For particular situations, this helps eradicate the requirement of a domain controller, help minimize costs and streamlines deployments. While this is a significant milestone, it’s just the beginning of an entire integration journey with Azure AD.
The AVD platform will continue to add new capabilities gradually, such as additional credential types (FIDO2), Azure Files for cloud-based users, and single sign-on (SSO) support. Currently, Microsoft has launched early accessibility for several new functions in AVD, in addition to enhanced management and security systems for its cloud-based VDI platform such as improved support for Azure AD.
In the past WVD session host VMs were required to join an existing Active Directory Domain Services domain in the past. This could either be an Azure AD DS or a traditional Domain Controller. Now, with AVD users can join the session host to Azure AD directly. Again, integrating Azure AD with AVD brings additional management capabilities such as integration with Microsoft Endpoint Manager.
Before AVD, companies had to ensure that all users had the correct entitlements for Windows 10 Enterprise before connecting to a remote application. AVD eliminates this restriction for ISVs.
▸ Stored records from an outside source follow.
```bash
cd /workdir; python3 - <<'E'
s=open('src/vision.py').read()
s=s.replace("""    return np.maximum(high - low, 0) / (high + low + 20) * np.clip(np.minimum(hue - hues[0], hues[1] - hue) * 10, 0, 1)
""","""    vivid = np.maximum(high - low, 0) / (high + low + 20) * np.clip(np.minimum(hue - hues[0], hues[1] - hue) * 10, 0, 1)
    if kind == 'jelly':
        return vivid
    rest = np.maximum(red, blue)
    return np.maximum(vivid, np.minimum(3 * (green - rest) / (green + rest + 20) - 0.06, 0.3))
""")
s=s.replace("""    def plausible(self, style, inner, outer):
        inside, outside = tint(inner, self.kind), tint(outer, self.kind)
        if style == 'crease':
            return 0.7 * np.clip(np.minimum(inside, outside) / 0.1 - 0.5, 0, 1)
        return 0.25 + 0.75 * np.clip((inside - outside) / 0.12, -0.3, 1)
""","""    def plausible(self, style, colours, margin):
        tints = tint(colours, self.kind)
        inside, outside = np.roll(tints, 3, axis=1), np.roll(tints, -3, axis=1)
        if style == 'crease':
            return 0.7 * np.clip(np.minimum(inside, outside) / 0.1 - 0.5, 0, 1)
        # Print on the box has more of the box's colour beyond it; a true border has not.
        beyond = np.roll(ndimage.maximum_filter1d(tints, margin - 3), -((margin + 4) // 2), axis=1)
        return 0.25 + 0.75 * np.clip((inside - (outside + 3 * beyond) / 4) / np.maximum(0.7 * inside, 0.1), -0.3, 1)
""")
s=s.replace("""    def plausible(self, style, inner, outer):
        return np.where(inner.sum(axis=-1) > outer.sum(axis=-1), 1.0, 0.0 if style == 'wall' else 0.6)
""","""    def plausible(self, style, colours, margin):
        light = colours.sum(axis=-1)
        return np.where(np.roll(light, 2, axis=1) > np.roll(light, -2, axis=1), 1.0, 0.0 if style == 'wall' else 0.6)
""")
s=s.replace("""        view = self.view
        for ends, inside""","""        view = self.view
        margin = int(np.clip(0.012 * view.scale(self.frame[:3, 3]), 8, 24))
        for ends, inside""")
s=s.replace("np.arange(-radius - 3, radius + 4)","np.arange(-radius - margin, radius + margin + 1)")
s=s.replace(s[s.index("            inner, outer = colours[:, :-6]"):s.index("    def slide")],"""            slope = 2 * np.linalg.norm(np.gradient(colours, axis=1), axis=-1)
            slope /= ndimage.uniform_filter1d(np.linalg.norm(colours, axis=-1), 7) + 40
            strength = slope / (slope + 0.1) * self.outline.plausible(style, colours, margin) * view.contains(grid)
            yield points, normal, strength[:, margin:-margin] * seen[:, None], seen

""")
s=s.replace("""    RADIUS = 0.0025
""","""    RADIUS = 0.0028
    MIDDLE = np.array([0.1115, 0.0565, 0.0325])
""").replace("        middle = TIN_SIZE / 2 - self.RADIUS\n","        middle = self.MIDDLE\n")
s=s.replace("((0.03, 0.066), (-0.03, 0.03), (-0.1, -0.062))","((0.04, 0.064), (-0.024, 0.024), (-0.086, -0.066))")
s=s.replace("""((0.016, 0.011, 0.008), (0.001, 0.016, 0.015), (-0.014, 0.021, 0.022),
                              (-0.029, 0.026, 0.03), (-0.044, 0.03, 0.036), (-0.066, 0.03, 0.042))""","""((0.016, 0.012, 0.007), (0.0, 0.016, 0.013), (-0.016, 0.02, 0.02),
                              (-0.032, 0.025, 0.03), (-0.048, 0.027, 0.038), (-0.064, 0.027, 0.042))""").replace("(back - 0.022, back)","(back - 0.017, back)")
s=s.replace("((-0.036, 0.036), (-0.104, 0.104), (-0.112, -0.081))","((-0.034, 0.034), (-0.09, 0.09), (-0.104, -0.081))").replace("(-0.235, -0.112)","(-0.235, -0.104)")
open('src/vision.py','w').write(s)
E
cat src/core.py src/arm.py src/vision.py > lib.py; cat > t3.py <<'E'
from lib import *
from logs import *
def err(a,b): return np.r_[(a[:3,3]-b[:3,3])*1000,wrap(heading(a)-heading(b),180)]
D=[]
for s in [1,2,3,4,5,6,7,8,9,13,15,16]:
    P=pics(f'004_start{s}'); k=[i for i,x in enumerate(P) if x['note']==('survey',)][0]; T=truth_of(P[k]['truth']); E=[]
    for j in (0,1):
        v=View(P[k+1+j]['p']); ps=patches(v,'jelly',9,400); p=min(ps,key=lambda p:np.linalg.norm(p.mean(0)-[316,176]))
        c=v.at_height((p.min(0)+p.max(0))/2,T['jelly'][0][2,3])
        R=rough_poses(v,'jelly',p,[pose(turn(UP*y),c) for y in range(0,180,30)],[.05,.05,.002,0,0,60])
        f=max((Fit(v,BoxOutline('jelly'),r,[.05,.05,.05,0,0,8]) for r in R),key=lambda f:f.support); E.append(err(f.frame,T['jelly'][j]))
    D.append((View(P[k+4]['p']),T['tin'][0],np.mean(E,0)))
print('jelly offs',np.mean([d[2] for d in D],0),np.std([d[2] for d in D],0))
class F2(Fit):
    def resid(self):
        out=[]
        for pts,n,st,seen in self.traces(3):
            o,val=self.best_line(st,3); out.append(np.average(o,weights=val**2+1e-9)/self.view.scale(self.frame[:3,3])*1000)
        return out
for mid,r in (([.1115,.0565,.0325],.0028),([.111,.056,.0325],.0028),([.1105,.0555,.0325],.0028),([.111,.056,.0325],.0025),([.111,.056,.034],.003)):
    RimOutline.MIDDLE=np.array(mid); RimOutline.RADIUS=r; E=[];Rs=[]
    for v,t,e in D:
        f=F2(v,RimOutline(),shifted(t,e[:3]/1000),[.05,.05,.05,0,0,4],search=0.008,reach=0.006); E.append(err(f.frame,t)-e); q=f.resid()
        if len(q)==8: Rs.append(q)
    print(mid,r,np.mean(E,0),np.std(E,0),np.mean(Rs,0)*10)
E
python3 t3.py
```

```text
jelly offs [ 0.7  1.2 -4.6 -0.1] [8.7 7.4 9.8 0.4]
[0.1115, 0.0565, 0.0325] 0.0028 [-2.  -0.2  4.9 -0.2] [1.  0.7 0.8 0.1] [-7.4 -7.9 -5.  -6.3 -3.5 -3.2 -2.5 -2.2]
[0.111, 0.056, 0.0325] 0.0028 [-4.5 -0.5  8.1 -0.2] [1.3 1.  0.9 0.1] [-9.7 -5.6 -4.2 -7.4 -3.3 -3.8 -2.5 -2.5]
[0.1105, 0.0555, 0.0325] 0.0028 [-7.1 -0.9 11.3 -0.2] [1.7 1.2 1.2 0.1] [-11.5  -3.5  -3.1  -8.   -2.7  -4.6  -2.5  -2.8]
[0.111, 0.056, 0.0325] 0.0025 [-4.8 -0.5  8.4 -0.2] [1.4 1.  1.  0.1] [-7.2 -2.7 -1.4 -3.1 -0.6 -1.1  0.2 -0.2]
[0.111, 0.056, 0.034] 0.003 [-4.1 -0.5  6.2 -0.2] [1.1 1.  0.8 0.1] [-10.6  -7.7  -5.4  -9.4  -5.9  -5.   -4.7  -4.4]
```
Instead, you pay Microsoft a fee every month for each user connected to your app via AVD. However, you are still required to pay separately for the central Azure infrastructure.
If you aim to offer AVD as a service to external users (i.e. users who aren’t your employees), you can now do so. This means you’ll have the ability to deliver your Windows application as a SaaS product to your customers and partners, providing them seamless accessibility at scale. Customers with a Microsoft 365 F3/E5/E3, Business Premium, Windows 10 E5/E3, or Windows 10 VDA E5/E3 license have conventionally been entitled to leverage virtual apps and desktops.
From January 1, 2022, charges every month per user will be as follows:
- $5.50 per month for each user for applications only
- $10 per month for each user for desktop + apps
This new pricing will be effective from January 1, 2022. Until that time, ISVs can publish apps with no additional licensing required during the “promotional period”.
Azure Virtual Desktop connection With Azure Active Directory
One of the other newly added features that AVD offers is the ability to link virtual machines of AVD to Azure Active Directory, which fundamentally allows users to connect to the virtual machines from any approved device. A handful of chosen AVD users will have significantly enhanced support for Azure AD, which is typically responsible for handling user access and security controls to data and apps.
In a short time, users will automatically enroll virtual machines with Microsoft Endpoint Manager, consequently making it easier to deploy and minimize the need for a domain controller. Instead, users can join virtual machines to Azure Active Directory (AAD), enabling access from any device with credentials.
Furthermore, users can enroll the virtual machines automatically with Microsoft Endpoint Manager. This will also help to streamline deployments and lower costs.
WVD is now AVD
New updates to the core Azure Virtual Desktop platform reflect Microsoft’s commitment to support remote work, cloud migration, secure environments and business continuity. These new features also signify a considerable market push to modify and accelerate digital transformation initiatives. However, in a post-COVID world, emerging requirements move beyond merely extending resources to distributed teams. Instead, companies demand equal support for remote, hybrid and in-person working models.
The new AVD addresses this reality. It also offers a path for organizations to accelerate the process of digital business transformation, by effectively integrating remote ecosystems more efficiently into Azure’s cloud-based compute and storage offerings.